= Fort Lisa (North Dakota) =

Trading post

The first Fort Lisa (1810-1812), also known as the Fort Manuel Lisa Trading Post, Fort Manuel or Fort Mandan, was started by the notable fur trader Manuel Lisa of the Missouri Fur Company in 1809. This fort is likely where Sacagawea of the Lewis and Clark Expedition died. Fort Lisa superseded Fort Raymond as the uppermost post of the Missouri Fur Company on the Missouri River. This original fort was located near present day Kenel, South Dakota. In 1812 Lisa built a replacement fort downriver near present-day North Omaha, Nebraska, which he also named Fort Lisa.

==History==
In the winter of 1807, Lisa opened Fort Raymond at the mouth of the Bighorn River in modern Montana. After returning to St. Louis the following year, he formed the Missouri Fur Company with local explorer William Clark and members of the Chouteau family, founders of St.
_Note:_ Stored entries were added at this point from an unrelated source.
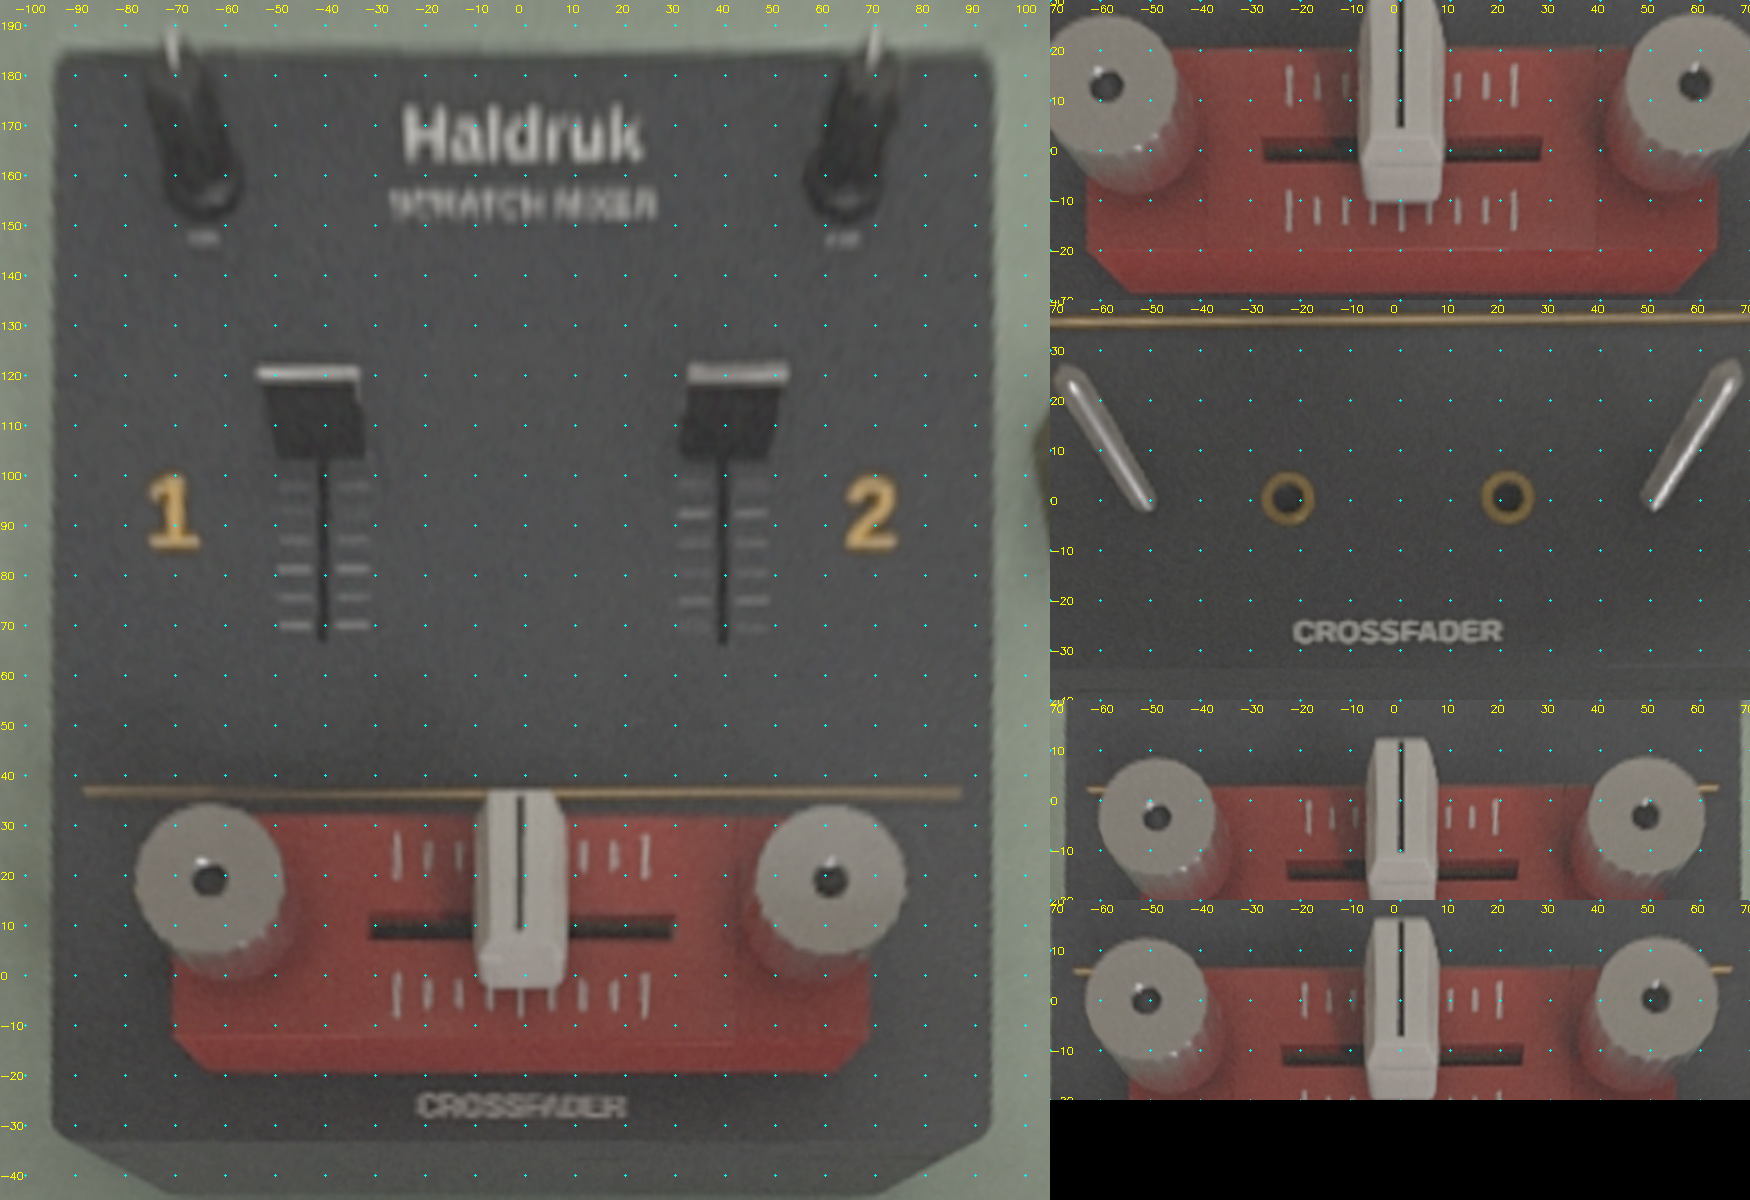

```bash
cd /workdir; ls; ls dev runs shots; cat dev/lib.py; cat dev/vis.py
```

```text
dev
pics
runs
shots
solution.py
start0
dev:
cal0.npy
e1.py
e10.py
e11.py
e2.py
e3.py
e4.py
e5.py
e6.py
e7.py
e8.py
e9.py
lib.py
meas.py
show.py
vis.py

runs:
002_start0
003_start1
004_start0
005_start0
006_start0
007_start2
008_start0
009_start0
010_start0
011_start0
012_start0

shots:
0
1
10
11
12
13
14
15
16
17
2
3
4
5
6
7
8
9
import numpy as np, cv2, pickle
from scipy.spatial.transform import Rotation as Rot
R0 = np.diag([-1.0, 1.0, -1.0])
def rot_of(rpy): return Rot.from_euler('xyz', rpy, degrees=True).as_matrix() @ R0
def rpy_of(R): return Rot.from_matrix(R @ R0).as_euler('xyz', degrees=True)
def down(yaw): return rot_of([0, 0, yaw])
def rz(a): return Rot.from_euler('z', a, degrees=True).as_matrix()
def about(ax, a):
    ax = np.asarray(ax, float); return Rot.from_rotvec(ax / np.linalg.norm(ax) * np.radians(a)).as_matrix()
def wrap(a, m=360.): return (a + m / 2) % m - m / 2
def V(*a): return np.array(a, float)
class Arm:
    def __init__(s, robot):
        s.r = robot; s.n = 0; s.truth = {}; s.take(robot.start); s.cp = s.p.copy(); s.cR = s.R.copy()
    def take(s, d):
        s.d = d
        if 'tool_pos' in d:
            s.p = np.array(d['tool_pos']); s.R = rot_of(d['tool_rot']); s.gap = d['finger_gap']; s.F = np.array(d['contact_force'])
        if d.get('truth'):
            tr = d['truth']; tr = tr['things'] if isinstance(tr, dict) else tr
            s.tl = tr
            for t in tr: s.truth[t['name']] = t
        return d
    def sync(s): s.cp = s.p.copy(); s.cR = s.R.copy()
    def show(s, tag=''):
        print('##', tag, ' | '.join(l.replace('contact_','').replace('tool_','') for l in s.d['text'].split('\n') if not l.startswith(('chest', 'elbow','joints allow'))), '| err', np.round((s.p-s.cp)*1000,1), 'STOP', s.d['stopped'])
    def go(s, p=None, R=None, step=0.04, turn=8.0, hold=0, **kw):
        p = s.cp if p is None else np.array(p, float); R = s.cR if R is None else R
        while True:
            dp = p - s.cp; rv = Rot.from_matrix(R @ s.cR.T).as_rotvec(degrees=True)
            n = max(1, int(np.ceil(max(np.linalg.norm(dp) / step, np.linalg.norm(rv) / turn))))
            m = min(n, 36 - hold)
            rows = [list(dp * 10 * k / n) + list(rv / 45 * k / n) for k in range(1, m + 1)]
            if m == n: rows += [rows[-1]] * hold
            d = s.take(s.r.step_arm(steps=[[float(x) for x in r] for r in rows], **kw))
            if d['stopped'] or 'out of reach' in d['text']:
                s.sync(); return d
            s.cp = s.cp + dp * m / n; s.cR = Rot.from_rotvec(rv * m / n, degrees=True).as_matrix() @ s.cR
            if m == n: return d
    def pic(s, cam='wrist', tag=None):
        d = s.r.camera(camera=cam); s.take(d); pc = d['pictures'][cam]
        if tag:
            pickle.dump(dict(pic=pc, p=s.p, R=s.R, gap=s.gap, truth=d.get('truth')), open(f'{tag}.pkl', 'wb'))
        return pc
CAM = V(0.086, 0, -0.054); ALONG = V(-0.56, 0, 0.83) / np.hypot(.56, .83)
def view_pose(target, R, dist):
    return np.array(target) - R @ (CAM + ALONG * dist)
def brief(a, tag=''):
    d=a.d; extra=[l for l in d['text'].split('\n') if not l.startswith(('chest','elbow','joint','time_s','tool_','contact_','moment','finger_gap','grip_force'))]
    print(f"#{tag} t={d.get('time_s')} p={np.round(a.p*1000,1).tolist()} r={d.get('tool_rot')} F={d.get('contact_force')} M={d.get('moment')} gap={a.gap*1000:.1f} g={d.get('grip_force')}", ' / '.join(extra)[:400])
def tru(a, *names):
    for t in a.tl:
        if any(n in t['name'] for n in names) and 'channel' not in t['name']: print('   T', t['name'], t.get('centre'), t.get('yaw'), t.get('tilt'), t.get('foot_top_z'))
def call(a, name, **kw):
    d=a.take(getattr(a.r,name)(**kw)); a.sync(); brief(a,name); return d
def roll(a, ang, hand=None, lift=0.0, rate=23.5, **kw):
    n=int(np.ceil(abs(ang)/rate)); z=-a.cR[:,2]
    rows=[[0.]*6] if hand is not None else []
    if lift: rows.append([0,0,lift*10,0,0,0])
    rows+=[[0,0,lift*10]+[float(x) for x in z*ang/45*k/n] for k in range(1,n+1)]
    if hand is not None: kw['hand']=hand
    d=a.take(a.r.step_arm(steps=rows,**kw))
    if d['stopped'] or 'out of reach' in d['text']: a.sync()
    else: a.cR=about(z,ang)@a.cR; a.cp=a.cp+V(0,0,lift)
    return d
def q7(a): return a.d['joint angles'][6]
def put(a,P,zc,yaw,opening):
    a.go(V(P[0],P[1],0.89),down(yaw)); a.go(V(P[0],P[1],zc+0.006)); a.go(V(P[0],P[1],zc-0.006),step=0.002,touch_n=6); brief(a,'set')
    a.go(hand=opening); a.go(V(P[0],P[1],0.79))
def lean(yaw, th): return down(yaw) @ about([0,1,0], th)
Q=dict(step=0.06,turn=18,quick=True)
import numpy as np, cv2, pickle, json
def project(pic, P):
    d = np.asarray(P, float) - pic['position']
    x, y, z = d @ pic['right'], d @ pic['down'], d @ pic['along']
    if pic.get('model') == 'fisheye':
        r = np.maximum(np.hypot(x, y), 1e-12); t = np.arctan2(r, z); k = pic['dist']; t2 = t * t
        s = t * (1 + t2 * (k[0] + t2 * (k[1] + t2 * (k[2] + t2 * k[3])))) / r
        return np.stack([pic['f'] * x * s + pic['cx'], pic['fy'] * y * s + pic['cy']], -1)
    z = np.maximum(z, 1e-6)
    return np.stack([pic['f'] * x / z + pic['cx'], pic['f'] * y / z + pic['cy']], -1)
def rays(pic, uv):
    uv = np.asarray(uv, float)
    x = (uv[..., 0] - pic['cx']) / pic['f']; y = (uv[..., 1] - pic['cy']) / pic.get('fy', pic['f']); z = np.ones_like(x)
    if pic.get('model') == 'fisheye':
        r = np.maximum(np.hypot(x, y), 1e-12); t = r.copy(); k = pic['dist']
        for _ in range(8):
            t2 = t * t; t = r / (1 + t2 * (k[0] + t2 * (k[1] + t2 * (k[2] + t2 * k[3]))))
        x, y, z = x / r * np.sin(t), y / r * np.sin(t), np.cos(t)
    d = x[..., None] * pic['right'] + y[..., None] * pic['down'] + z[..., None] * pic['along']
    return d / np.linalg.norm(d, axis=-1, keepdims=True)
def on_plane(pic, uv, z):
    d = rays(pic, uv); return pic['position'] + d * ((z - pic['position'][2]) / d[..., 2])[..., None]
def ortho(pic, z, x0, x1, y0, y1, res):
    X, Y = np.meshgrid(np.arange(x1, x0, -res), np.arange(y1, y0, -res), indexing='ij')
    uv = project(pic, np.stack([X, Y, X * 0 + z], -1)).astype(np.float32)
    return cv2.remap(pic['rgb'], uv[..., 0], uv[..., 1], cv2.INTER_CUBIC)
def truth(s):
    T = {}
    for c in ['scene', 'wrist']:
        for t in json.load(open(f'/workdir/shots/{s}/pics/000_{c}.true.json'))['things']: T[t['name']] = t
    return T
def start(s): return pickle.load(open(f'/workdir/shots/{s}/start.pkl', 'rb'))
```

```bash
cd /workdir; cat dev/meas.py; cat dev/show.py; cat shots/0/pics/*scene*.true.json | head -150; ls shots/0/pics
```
Louis. With company assets allowing a large party of 300 men, Lisa left in 1809 on a fur expedition in the north. After visiting Fort Raymond, he built a new station named Fort Lisa and shifted operations to the new post. The new station was located near a Gros Ventres of the Missouri (Hidatsa) village, in between the mouth of the Little Missouri and that of the Knife rivers in what is now North Dakota. During its first year of operation Pierre Dorion, Jr., his common law wife Marie Aioe Dorion and family resided at the station.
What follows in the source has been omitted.